Archive for March 31, 2017
The need for better software and systems to support active CS learning
I believe strongly in active learning, such as Peer Instruction (as I have argued here and here). I have discovered that it is far harder than I thought to do for large CS classes.
I decided to use clickers in CS1315 this semester (n=217), rather than use the colored index cards that I’ve used in the past for Peer Instruction (see blog post here). With cards, I can only take a vote — no histogram of results, and I can’t provide any grade value for the participation. With clickers, I can use the evidence-based practice as developed by Eric Mazur, Cynthia Lee, Beth Simon, Leo Porter, et al. (plugging the Peer Instruction for CS website):
- Ask everyone to answer to prime their thinking about the question,
- ask students to discuss the question in groups of 2-3,
- then vote again (consensus within groups), and
- show the results and discuss the misconceptions.

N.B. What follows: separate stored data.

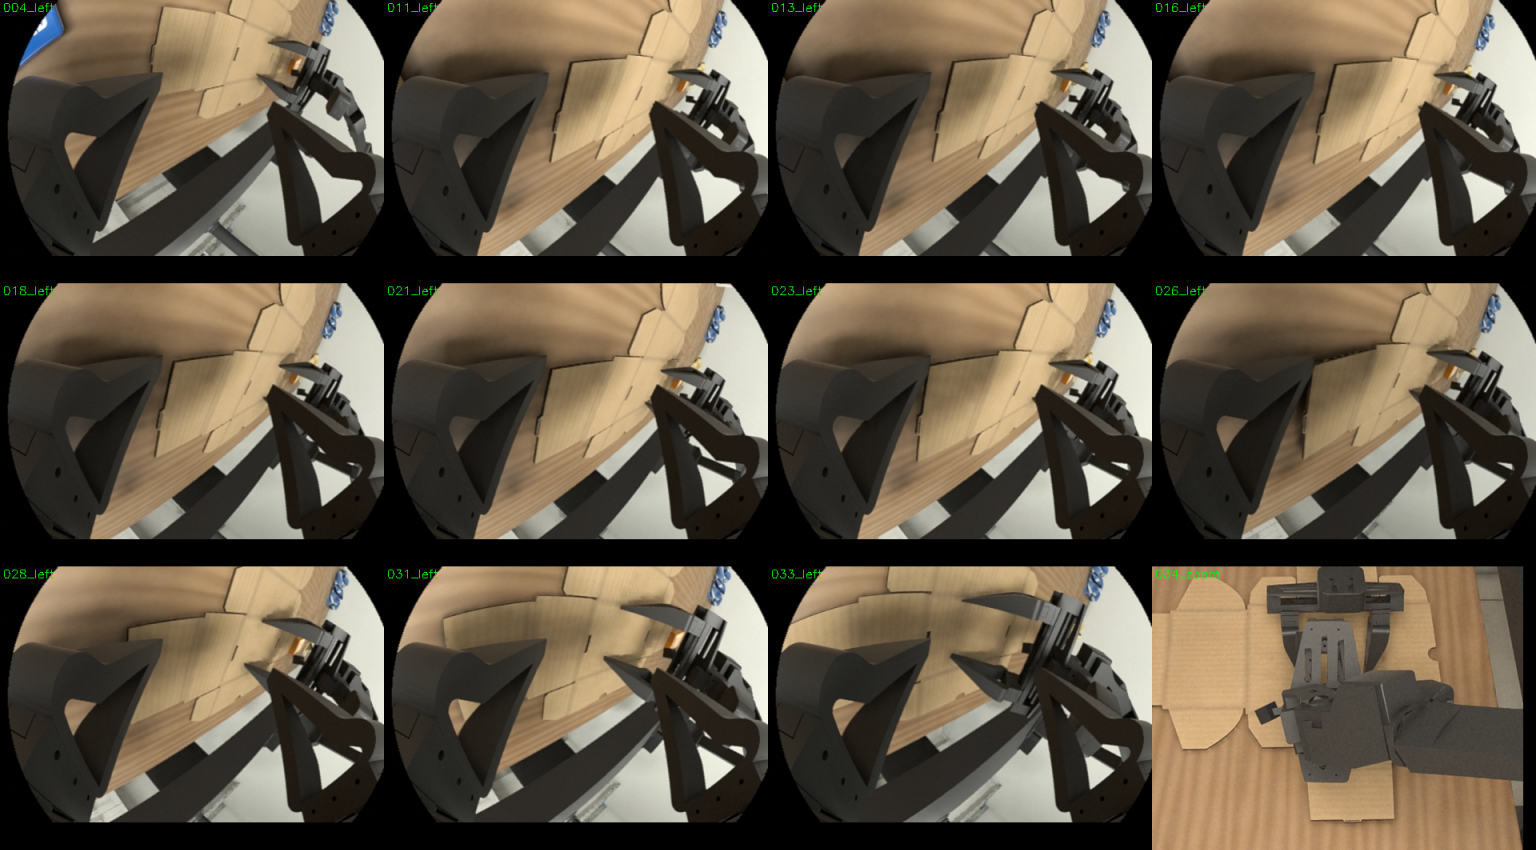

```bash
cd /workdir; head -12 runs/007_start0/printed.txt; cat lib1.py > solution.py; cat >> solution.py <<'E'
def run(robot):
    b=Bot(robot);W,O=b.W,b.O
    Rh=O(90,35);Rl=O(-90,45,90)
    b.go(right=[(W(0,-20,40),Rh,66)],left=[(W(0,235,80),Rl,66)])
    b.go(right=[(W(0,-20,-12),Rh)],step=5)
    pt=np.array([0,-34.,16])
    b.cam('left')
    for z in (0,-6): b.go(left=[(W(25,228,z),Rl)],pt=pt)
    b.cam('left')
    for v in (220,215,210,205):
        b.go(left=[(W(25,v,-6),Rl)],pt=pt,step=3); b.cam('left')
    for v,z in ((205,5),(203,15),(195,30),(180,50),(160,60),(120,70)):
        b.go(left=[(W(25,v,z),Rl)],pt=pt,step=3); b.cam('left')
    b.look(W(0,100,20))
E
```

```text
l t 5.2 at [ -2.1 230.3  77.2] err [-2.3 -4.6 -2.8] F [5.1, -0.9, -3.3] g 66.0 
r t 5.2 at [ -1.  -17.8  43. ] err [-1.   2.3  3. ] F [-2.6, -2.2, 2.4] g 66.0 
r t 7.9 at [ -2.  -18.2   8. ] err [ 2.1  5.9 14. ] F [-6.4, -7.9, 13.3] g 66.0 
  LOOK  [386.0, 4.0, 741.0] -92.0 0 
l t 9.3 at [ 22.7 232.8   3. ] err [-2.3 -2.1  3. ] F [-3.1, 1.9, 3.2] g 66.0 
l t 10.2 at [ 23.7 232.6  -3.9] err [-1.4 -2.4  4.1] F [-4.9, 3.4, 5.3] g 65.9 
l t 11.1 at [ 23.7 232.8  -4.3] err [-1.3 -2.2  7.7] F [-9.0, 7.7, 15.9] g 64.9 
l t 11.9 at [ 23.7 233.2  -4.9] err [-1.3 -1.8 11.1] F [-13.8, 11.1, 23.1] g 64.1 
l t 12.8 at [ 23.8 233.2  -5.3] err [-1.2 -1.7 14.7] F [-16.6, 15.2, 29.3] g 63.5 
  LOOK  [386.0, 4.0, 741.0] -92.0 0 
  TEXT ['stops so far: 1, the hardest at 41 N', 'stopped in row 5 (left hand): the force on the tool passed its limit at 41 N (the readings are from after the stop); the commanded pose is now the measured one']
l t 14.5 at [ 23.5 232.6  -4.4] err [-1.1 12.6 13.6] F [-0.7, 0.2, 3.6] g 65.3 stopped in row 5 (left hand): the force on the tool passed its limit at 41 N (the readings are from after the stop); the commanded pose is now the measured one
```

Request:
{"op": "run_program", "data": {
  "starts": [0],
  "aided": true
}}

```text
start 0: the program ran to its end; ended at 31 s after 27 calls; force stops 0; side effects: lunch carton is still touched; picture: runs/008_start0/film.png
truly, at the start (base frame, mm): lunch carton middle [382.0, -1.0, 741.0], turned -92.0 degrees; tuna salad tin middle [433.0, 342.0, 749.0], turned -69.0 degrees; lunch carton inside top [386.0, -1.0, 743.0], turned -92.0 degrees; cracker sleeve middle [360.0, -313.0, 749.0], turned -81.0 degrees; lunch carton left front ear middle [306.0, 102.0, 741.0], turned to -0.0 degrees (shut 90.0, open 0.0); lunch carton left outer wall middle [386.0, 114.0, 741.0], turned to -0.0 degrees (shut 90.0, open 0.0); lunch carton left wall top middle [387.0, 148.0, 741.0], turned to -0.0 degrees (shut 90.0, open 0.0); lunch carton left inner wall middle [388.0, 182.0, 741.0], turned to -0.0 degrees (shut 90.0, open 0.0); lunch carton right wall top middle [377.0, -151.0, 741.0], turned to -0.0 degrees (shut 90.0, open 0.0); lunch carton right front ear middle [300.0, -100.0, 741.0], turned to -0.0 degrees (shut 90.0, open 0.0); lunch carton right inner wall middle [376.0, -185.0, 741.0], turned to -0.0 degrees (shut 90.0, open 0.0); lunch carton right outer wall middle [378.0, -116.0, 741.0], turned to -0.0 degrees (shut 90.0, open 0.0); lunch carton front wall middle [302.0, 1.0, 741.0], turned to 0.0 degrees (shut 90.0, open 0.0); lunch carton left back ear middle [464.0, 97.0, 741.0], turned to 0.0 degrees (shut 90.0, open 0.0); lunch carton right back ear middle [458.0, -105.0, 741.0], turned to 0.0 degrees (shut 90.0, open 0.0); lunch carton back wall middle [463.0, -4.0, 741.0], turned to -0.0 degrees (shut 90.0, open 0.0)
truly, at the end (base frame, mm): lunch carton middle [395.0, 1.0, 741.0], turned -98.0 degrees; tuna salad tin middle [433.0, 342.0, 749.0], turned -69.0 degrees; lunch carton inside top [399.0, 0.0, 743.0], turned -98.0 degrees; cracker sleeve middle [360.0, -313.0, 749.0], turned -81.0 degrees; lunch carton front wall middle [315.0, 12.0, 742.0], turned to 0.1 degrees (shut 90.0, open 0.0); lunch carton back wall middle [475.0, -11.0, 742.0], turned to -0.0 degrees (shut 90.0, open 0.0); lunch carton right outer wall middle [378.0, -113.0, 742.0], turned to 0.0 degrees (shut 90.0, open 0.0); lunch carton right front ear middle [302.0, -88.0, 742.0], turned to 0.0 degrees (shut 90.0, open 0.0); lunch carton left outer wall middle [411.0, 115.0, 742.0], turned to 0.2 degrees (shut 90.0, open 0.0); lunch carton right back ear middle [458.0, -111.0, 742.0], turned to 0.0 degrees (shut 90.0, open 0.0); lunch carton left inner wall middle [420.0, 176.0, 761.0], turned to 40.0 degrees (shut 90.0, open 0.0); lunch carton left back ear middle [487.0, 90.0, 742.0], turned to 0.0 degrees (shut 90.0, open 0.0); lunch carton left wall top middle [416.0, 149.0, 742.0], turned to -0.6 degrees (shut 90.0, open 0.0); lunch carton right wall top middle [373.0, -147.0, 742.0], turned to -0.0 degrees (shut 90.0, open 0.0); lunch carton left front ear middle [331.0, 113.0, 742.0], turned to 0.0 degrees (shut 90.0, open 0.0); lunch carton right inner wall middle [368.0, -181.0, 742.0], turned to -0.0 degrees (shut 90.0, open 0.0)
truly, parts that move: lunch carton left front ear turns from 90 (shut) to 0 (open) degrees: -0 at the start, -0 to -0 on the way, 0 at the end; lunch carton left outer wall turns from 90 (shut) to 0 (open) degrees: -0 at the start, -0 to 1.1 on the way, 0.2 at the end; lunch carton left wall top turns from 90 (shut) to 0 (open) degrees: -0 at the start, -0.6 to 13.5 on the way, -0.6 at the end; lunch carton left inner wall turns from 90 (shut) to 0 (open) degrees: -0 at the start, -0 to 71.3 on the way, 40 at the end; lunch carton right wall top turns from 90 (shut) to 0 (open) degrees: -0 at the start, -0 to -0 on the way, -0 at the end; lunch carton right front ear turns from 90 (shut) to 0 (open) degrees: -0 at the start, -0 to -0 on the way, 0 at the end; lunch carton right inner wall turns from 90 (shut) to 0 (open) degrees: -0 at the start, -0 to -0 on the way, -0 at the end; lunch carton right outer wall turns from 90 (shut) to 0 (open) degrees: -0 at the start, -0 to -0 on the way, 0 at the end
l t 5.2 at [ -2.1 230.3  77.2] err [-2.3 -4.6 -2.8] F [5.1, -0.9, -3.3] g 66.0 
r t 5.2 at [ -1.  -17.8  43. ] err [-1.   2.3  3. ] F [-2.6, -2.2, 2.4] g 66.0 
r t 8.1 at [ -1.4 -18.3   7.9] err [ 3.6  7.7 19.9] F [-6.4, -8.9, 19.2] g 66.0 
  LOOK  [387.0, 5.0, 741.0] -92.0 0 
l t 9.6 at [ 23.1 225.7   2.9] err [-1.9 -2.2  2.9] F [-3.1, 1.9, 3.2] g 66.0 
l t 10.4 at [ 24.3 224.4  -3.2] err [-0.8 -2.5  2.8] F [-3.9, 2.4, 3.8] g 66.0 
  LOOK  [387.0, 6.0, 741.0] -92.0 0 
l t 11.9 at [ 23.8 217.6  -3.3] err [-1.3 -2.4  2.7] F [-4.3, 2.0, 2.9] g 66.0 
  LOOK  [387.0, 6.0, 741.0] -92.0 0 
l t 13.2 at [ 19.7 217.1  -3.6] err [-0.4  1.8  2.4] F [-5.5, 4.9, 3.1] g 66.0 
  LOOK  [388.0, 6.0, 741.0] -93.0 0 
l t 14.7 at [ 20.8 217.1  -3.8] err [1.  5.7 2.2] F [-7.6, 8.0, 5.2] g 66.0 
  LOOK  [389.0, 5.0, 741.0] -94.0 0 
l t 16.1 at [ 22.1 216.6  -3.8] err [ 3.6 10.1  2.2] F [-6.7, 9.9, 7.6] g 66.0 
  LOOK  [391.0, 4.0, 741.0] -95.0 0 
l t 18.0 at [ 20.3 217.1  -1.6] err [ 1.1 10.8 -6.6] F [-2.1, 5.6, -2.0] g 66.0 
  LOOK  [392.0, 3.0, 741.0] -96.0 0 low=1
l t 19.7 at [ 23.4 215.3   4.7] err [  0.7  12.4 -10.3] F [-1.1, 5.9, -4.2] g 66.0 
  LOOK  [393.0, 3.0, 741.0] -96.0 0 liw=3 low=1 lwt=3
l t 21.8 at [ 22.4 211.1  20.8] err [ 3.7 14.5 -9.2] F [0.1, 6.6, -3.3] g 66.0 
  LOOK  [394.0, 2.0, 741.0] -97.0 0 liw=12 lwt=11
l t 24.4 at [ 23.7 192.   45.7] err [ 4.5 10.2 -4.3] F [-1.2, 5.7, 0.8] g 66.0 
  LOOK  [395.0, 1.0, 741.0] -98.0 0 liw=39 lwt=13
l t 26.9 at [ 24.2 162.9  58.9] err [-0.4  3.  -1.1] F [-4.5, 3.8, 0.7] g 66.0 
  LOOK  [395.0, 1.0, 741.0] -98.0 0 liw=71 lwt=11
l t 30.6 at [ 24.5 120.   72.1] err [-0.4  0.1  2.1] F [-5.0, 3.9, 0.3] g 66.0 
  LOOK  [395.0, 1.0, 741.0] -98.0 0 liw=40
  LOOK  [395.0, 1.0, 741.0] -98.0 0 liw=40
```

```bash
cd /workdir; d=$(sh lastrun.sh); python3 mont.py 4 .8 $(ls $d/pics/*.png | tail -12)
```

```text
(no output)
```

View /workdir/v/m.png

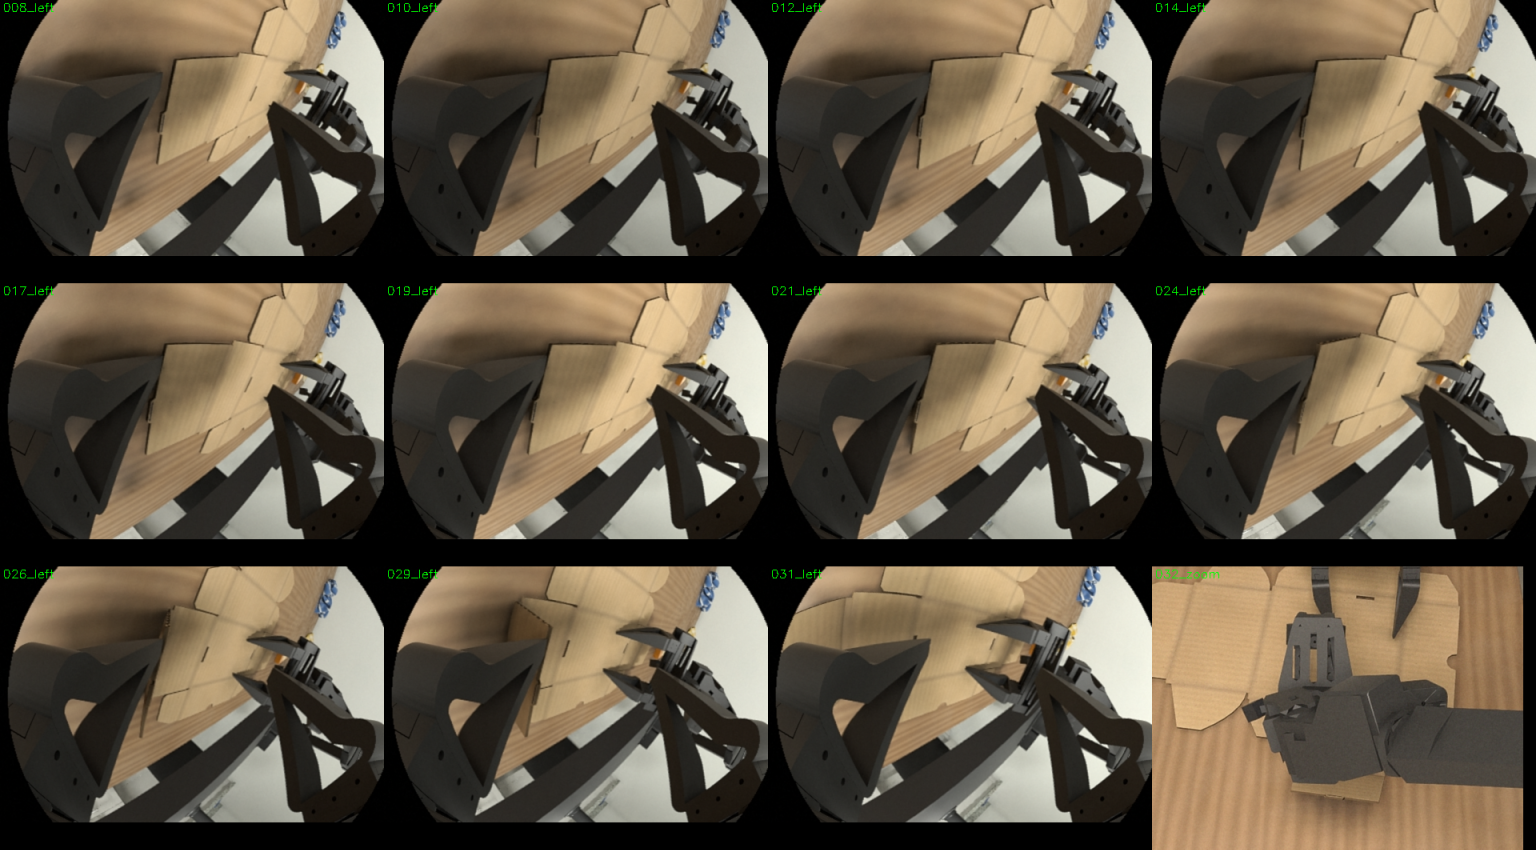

To make it worthwhile, I’m giving 10 points of final course grade for scoring over 50% on the second question (only — first one is just to get predictions and activate knowledge), 5 points for scoring over 30%.
I’m trying to do this all with campus-approved standards: TurningPoint clickers, TurningPoint software. I’d love to use an app-based solution, but our campus Office of Information Technologies warns against it. They can’t guarantee that, in large classes, the network will support all the traffic for everyone to vote at once.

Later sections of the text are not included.